Le RAC propose, pour les pays identifiés comme retardataires, de fixer l’objectif qu’ils devaient atteindre en 2020 comme point de départ. "Choisir cette option permettrait de réduire le budget carbone de l’UE d’au moins 850 millions de tonnes de gaz à effet de serre, par rapport à l’option que la Commission propose." Ces 850 Mt GES représentent "davantage que les émissions de la France et de l’Allemagne cumulées en 2014".  

 

Transports : -60% d’ici 2050

 

La Commission européenne a également présenté, mercredi 20 juillet, une proposition concernant le 3ème pilier de son plan d’action en matière de climat et d’énergie sur l’utilisation des terres et des forêts. La proposition impose à chaque État membre de veiller à ce que les émissions de CO2 comptabilisées provenant de l'utilisation des terres soient entièrement compensées par des absorptions équivalentes de CO2 présent dans l’atmosphère, sur le principe du "bilan neutre ou positif". Cela signifie que si un État membre abat une forêt, il est tenu de compenser les émissions de CO2 produites en plantant de nouvelles forêts ou en améliorant la gestion durable de ses forêts, terres cultivées et prairies existantes. Cet engagement avait déjà été pris dans le cadre du protocole de Kyoto jusqu’en 2020. Il est dès lors maintenu jusqu’en 2030.

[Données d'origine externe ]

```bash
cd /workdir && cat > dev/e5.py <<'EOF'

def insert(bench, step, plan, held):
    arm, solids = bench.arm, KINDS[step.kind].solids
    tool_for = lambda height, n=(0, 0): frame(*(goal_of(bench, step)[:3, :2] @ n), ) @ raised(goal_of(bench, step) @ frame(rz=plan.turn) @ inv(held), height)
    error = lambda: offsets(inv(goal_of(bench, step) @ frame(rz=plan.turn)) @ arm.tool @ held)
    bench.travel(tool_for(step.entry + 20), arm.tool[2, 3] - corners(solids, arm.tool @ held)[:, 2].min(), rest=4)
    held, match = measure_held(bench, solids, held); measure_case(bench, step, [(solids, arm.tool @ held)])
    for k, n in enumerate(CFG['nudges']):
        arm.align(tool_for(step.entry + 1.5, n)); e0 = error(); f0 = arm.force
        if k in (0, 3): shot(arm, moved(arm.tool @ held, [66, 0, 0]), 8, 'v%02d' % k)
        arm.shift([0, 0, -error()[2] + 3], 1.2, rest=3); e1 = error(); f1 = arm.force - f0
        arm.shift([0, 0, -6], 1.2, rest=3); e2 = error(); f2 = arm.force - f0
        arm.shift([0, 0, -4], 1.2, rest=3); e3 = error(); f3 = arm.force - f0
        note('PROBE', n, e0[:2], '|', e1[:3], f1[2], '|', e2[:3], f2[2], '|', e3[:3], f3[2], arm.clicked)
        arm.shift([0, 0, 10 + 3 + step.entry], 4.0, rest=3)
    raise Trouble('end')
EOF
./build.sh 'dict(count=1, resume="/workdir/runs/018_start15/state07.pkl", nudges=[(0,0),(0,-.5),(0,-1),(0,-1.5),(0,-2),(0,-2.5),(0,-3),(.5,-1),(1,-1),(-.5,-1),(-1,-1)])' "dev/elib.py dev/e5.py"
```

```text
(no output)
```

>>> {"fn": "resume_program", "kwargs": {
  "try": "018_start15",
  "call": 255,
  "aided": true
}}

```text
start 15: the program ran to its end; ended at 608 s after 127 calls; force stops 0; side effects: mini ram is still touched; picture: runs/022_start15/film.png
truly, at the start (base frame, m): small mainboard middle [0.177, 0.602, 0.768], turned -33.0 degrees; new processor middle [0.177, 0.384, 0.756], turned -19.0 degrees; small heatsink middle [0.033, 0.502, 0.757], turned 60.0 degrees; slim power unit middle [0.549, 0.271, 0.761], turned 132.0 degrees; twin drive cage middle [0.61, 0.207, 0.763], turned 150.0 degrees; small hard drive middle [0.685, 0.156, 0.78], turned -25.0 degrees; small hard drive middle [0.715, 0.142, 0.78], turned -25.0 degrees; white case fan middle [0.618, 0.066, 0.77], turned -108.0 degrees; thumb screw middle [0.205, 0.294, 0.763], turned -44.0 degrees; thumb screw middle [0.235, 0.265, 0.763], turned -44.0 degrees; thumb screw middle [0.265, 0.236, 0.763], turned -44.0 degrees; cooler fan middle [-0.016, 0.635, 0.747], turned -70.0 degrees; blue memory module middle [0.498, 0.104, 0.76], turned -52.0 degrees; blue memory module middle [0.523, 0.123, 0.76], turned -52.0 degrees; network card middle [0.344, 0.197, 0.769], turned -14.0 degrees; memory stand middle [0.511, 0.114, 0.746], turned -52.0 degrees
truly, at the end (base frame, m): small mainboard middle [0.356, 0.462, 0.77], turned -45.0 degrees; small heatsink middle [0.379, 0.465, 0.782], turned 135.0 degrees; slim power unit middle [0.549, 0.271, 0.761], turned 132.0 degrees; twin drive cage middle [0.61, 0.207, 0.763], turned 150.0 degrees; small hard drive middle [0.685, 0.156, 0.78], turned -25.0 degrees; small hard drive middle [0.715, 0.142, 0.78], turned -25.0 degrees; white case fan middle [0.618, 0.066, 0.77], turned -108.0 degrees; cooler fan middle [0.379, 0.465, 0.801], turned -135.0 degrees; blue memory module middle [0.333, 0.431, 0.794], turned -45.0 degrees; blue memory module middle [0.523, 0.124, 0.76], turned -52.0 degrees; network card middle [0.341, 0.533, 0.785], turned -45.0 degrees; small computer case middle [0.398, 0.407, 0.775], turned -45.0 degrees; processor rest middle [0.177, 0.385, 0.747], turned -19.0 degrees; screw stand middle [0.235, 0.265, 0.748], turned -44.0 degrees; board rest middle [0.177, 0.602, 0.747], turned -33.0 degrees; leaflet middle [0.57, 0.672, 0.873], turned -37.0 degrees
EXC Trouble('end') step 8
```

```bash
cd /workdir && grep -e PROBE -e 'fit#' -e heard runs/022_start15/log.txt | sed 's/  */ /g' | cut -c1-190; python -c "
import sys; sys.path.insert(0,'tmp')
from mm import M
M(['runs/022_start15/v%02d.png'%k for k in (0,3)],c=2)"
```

Enfin, la Commission a présenté une communication sur la "stratégie européenne pour une mobilité à faible taux d'émissions". Le document émet l’objectif ambitieux de réduire, d'ici au milieu du siècle, les émissions de gaz à effet de serre dues aux transports d’au moins 60% par rapport à leur niveau de 1990. Mais cet objectif n’est pas contraignant et n’est donné qu’à titre indicatif. Le secteur des transports est le seul à avoir vu ses émissions augmenter depuis 1990.